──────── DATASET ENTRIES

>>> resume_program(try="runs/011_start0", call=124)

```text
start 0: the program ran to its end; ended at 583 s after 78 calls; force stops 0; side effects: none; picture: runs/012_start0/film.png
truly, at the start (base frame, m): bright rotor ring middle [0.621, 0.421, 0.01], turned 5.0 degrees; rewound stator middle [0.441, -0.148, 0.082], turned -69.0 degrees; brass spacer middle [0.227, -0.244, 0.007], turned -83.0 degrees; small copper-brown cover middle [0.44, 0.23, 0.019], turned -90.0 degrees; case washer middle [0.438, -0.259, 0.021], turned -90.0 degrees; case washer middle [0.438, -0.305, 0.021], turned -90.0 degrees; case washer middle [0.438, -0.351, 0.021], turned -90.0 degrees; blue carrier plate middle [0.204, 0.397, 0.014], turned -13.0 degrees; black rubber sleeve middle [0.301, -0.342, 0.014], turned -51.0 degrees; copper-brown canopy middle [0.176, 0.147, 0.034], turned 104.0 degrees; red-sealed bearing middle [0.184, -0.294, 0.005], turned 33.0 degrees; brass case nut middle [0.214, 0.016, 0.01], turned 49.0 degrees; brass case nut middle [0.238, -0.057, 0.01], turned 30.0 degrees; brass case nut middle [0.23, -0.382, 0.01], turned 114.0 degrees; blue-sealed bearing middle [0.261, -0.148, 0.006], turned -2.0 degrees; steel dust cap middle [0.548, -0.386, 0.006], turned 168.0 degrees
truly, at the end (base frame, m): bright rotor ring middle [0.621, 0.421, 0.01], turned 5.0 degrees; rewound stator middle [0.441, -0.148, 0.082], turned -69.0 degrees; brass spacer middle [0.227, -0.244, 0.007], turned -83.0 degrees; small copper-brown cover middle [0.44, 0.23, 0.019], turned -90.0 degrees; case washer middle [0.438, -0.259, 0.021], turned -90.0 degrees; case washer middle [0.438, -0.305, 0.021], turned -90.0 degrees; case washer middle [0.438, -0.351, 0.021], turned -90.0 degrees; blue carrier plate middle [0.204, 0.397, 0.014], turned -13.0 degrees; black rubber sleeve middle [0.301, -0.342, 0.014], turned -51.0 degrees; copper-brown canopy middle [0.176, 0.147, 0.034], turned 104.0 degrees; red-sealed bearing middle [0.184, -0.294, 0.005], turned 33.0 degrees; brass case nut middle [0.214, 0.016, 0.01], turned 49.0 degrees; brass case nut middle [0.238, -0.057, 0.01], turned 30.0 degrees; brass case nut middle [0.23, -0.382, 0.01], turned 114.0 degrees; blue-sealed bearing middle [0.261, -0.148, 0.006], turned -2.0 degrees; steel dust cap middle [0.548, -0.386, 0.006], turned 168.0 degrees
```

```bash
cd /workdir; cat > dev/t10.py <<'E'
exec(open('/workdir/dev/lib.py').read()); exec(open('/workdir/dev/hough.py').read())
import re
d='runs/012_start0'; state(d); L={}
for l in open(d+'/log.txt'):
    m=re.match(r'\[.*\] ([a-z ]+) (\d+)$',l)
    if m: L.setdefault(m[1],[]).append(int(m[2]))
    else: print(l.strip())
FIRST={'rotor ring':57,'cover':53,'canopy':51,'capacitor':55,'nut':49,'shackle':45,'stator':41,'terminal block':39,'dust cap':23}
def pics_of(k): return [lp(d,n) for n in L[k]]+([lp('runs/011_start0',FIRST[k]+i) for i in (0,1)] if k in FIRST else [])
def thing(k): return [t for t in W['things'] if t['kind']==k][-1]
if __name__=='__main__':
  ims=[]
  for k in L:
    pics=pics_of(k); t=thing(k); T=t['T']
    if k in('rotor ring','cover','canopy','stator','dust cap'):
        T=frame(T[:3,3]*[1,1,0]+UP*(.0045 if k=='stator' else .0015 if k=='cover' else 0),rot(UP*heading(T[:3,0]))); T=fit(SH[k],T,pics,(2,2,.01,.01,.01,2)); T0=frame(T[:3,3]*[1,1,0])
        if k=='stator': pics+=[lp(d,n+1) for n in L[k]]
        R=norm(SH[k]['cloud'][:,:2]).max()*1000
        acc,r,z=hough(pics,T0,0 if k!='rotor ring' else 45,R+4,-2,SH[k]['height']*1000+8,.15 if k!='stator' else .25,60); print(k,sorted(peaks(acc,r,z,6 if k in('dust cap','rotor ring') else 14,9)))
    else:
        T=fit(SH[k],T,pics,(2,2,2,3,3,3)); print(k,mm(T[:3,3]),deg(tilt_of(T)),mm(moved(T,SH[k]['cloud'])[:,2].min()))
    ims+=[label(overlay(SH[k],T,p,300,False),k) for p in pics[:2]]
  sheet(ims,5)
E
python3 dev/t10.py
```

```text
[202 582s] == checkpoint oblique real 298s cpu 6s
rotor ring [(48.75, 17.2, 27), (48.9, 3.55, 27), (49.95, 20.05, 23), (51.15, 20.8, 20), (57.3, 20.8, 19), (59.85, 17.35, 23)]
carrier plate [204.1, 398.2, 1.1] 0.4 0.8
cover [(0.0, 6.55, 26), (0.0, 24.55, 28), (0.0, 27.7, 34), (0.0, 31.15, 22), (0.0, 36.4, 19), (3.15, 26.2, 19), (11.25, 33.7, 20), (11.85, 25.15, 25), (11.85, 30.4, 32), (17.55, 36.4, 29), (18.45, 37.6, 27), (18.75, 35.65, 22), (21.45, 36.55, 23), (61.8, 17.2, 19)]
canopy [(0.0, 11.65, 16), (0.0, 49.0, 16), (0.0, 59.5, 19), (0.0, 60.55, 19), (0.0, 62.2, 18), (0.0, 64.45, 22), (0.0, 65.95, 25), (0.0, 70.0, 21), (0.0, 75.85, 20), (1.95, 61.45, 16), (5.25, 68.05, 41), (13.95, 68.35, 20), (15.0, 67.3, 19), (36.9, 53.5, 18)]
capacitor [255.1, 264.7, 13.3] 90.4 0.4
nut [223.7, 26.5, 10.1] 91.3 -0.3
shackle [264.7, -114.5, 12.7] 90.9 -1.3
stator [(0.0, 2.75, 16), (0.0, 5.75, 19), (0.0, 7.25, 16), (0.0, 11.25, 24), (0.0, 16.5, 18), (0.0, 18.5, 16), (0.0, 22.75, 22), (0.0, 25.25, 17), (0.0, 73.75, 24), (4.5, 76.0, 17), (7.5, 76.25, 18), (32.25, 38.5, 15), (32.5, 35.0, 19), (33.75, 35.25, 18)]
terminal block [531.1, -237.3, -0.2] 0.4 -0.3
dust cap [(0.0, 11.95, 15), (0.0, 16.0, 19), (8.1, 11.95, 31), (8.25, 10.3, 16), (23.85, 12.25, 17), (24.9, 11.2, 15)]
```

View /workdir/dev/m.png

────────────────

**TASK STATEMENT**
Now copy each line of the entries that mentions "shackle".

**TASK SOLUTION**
FIRST={'rotor ring':57,'cover':53,'canopy':51,'capacitor':55,'nut':49,'shackle':45,'stator':41,'terminal block':39,'dust cap':23}
shackle [264.7, -114.5, 12.7] 90.9 -1.3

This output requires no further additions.